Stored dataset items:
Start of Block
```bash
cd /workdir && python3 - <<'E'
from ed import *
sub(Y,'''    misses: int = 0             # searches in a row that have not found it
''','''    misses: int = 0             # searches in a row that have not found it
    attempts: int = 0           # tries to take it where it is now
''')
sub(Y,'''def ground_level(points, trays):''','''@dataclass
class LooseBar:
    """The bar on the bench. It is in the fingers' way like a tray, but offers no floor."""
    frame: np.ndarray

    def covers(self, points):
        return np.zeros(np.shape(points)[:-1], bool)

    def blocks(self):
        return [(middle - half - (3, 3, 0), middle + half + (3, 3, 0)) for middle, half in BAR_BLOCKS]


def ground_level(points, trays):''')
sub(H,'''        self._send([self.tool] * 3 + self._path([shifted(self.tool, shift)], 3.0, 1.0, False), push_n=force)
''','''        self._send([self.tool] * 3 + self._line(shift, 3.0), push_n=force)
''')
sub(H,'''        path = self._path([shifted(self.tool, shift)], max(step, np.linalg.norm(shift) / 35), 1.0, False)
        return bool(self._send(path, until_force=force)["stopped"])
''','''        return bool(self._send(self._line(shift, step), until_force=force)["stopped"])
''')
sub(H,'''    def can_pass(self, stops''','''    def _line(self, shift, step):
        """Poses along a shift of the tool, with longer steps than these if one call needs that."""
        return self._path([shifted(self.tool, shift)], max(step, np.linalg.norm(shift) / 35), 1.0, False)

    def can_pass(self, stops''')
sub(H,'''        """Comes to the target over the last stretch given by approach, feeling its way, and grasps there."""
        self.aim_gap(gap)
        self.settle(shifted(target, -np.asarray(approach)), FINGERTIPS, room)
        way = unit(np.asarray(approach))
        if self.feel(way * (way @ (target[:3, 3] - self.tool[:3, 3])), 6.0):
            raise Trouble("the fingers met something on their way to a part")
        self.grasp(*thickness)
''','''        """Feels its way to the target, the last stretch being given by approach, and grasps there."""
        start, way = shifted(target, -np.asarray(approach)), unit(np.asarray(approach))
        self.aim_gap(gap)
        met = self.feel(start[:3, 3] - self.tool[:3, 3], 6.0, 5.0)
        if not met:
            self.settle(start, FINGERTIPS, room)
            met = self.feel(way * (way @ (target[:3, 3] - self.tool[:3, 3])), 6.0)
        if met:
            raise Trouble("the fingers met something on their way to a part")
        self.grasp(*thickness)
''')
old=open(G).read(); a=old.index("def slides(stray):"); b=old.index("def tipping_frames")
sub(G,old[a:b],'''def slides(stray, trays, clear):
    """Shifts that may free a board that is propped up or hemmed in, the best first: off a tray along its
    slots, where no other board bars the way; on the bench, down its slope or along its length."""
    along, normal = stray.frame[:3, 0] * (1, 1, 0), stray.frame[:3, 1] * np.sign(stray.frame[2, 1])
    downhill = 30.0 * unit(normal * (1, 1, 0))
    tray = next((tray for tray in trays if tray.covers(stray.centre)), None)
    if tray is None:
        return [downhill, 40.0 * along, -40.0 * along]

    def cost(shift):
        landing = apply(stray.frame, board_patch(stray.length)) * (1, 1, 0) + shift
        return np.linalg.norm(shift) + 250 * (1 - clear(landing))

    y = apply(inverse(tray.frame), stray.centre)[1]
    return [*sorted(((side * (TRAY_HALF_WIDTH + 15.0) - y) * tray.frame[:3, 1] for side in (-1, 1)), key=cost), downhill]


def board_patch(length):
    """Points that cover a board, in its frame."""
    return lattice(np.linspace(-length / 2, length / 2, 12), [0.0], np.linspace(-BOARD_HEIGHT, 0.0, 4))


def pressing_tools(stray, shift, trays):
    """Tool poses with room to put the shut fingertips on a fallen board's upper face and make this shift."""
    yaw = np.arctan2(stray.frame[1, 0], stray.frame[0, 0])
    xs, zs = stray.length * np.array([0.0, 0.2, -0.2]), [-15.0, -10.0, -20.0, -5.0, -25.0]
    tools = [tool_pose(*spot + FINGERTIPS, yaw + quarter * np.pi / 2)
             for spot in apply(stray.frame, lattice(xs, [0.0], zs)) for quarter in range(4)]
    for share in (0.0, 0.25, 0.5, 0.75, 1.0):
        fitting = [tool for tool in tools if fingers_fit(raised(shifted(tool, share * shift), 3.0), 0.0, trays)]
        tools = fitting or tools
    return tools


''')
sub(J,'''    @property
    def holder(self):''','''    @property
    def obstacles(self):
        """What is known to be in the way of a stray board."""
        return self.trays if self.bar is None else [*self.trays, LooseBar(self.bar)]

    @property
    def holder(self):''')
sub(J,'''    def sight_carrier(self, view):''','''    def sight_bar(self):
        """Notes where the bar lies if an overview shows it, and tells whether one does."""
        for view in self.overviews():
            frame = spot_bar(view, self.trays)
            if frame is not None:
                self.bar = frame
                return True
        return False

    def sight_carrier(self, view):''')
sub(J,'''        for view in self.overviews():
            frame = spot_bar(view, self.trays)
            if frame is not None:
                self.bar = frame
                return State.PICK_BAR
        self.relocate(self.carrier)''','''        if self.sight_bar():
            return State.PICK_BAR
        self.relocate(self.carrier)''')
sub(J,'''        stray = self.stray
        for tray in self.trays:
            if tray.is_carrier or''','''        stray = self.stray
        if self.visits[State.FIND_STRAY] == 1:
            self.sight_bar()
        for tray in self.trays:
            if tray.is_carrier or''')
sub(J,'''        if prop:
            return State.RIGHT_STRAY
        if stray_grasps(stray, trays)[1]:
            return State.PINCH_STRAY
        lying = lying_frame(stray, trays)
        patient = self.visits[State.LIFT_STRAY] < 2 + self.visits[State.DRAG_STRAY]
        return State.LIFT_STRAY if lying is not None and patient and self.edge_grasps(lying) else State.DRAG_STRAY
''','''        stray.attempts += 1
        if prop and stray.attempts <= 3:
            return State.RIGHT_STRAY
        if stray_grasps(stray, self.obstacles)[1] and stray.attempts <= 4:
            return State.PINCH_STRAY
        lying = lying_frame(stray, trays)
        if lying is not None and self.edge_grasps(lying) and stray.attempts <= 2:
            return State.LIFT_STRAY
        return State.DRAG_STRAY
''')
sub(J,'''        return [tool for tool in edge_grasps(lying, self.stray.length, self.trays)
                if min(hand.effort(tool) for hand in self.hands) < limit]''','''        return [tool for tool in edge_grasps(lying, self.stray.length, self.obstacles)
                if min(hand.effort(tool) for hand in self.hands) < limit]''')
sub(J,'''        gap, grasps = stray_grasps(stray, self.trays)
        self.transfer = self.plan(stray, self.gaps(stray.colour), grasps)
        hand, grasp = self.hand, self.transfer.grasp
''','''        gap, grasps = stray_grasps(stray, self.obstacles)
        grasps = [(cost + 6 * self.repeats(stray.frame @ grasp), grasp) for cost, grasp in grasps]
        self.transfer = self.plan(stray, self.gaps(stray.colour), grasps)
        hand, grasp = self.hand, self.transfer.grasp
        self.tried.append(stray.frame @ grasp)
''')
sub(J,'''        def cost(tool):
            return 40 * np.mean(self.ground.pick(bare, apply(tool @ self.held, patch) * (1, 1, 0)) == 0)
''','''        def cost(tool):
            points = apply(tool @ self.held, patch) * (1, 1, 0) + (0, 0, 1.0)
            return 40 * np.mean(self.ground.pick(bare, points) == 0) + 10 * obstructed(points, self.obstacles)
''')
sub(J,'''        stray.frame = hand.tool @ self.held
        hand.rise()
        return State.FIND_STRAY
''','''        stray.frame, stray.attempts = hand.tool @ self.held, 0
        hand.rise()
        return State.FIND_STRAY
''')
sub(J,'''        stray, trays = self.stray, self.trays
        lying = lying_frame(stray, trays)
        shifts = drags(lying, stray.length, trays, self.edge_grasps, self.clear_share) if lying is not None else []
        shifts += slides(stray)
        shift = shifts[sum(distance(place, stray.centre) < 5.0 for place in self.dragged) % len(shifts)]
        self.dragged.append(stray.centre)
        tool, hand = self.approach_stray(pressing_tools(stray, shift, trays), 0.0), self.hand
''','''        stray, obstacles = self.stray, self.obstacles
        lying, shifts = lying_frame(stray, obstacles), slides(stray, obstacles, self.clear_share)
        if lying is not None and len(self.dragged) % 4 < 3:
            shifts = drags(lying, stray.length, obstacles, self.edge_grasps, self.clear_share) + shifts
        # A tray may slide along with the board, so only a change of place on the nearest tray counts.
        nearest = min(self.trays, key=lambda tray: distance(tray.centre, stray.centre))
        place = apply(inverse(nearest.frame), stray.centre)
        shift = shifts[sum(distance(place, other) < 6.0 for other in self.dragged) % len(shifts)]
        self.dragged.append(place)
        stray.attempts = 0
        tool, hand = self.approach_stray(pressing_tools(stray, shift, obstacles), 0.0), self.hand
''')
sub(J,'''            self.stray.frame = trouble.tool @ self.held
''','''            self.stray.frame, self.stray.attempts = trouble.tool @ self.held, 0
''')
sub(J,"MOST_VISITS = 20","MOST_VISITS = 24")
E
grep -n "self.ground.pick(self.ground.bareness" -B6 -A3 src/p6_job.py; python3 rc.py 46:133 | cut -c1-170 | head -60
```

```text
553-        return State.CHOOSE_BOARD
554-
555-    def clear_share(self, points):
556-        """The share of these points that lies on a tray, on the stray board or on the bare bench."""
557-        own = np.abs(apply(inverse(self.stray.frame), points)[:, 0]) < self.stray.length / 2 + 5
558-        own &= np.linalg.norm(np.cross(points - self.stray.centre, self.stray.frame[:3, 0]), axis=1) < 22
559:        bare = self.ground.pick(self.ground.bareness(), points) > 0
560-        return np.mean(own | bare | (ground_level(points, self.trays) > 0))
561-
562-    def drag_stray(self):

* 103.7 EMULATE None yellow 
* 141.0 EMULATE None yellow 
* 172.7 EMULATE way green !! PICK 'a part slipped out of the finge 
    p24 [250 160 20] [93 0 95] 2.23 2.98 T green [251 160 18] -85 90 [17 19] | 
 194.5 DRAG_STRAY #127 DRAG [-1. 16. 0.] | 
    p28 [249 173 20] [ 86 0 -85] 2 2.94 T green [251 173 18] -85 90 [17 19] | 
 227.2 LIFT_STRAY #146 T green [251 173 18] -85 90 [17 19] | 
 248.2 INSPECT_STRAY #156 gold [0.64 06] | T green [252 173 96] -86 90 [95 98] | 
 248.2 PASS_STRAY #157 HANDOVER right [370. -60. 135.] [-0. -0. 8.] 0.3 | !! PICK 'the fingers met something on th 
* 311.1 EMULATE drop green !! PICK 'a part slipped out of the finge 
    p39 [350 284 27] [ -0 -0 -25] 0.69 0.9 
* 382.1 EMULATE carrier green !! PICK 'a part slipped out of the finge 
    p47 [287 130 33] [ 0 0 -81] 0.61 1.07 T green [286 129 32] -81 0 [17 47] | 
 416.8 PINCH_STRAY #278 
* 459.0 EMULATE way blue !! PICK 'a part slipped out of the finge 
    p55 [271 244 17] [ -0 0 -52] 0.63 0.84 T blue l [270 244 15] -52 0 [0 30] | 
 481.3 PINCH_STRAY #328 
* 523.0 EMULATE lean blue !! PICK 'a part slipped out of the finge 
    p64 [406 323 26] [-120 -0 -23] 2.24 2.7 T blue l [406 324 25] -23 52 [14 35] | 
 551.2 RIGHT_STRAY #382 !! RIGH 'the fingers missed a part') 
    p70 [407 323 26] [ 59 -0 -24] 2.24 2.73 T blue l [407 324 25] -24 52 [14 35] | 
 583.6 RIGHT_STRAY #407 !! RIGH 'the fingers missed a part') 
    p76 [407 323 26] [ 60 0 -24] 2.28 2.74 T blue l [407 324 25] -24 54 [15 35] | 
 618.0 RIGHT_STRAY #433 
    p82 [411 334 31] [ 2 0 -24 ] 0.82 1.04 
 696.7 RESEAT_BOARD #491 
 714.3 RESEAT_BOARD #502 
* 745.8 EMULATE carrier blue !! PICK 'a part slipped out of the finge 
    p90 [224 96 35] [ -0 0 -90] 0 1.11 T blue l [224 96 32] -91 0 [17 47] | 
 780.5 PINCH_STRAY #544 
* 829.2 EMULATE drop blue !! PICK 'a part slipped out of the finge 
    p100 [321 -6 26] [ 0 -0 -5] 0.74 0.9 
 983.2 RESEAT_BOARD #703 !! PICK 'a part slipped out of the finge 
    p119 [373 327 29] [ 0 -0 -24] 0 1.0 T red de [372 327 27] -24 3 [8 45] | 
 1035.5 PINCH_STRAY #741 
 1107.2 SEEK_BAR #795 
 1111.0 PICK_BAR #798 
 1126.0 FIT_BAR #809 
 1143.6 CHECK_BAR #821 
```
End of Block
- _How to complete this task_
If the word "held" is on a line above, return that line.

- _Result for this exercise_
            return 40 * np.mean(self.ground.pick(bare, apply(tool @ self.held, patch) * (1, 1, 0)) == 0)
            points = apply(tool @ self.held, patch) * (1, 1, 0) + (0, 0, 1.0)
sub(J,'''        stray.frame = hand.tool @ self.held
''','''        stray.frame, stray.attempts = hand.tool @ self.held, 0
sub(J,'''            self.stray.frame = trouble.tool @ self.held
''','''            self.stray.frame, self.stray.attempts = trouble.tool @ self.held, 0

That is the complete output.